Записки советской переводчицы. Три года в Берлинском торгпредстве. 1928–1930 - стр. 50
Я не отзываюсь. У первого автобуса заводят мотор. В самый последний момент вскакиваю в него. Ничего, что все полно, как-нибудь проеду, лишь бы опять не рядом с Горбачевым. Пусть поищет. Автобус наш уже мчится…
Минеральные Воды – Владикавказ
Из Грозного нас повезли в Кисловодск, причем на станции Минеральные Воды был организован митинг, на который были согнаны главным образом стоявшие неподалеку воинские части. Когда два английских делегата и я, в качестве переводчицы, взошли на наскоро сооруженную деревянную трибуну, огромная площадь около вокзала была совершенно запружена народом. Говорили потом, что присутствовало около 8000 человек. Было уже темно, горело несколько фонарей, и толпа ощущалась как темное чудовище, отдельных лиц нельзя было разобрать, кроме разве самых первых рядов. К этому времени я уже более или менее научилась переводить, но еще волновалась по-прежнему и каждое выступление было для меня истинным мучением.
На таких больших митингах Слуцкий и Горбачев старались всегда выпустить одного из «ручных» английских коммунистов, либо Уильямса, либо Ллойд Дэвиса. Последний особенно подходил для этой роли, так как был далек от обычной английской сдержанности, характером обладал чисто галльским и особенно темпераментно умел кричать после речи, прищелкивая при этом пальцами, на манер кастаньет:
– Hip, hip, hurra!
Так и теперь, говорил Ллойд Дэвис, восторгался советскими достижениями (чего другие лейбористские делегаты публично никогда не делали), призывал поддержать бастующих «братьев» и закончил бравурным:
– Three cheers for the Soviet workers! Three cheers for the word-revolution![17]
Толпа, понятно, разразилась рукоплесканиями, хотя перевод еще не был сделан. Толстая фигурка Ллойд Дэвиса, его выкрики и подхваченное хором англичан «ура» говорили за себя.
А позже, когда делегация шла на вокзал, одному из делегатов была подсунута записка, которую тот передал Софье Петровне. Уже ночью в гостинице, куда нас по прибытии в Кисловодск отвезли прямо с вокзала, она мне ее показала: Там стояло:
«Дорогие братья! Вас обманывают, мы не добровольно жертвуем на стачку, а с нас насильно вычитают, кусок хлеба изо рта вырывают, дети у нас босые и голые, а вы вон как хорошо одеты. Не верьте, товарищи, советская впасть нас душит, а вам все врет, что у нас свобода».
Прошло десять лет с того вечера, но эта записка стоит и сейчас живым укором перед моими глазами.
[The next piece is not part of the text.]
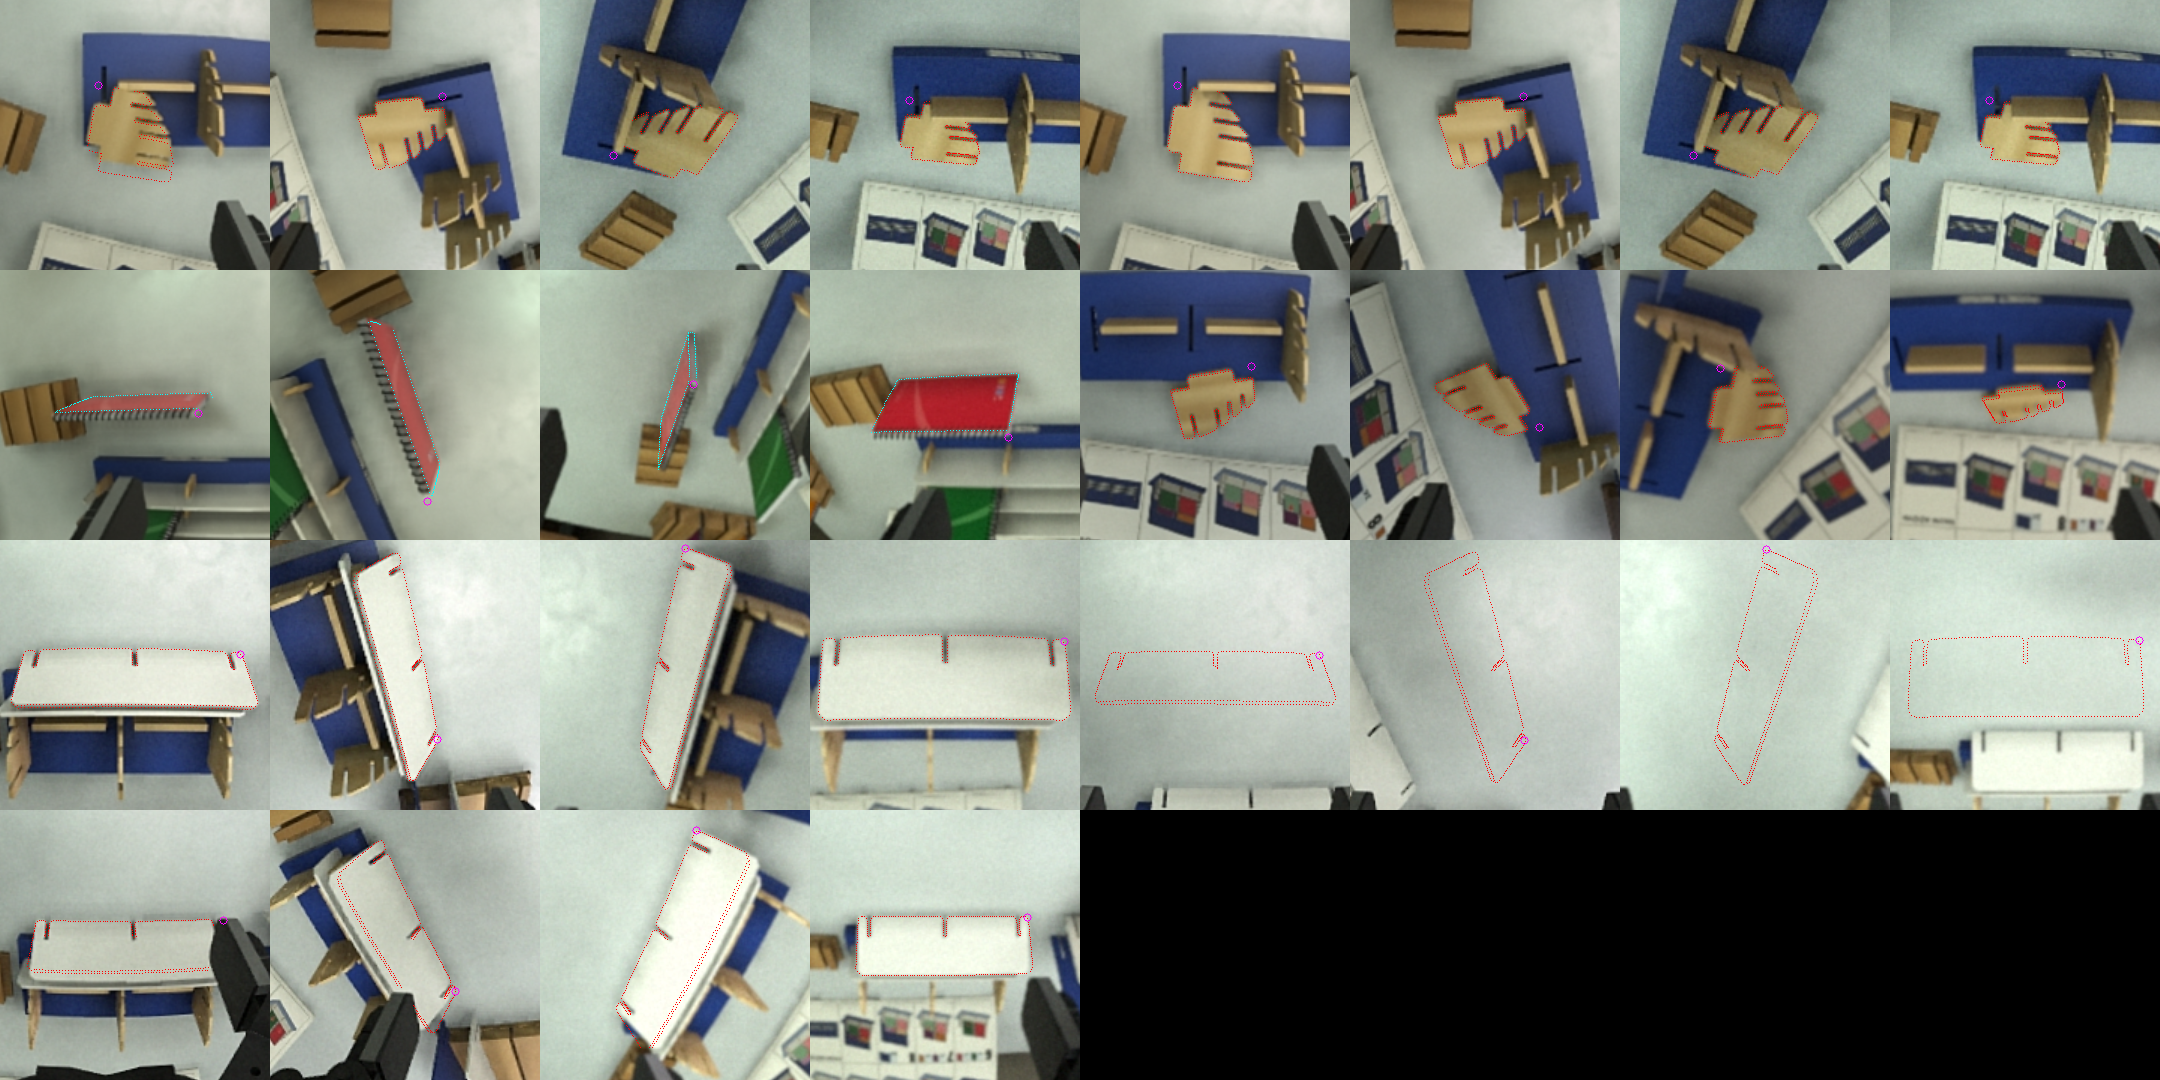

На грязном клочке бумаги, написанная каракулями, строчки уходят куда-то вниз вправо, а орфография такая, что иностранец, даже умеющий читать по-русски, все равно ничего бы не разобрал. Бедный автор этих строк надеялся, что они попадут к англичанину и откроют ему глаза. Но советская власть зорко следит за иностранцами, а обслуживающий персонал так терроризирован, так боится за свою жизнь, что никогда не осмелится сказать правду. Я сама находилась в таком же положении и знаю, что это так. Иностранцы в большинстве случаев так наивны, что, возвращаясь к себе на родину, часто в своих описаниях Советского Союза цитируют те или иные слова и объяснения переводчицы. И ясно, что переводчицы не рискуют говорить правды, ибо один намек на такую «измену рабочему классу» может стоить им головы.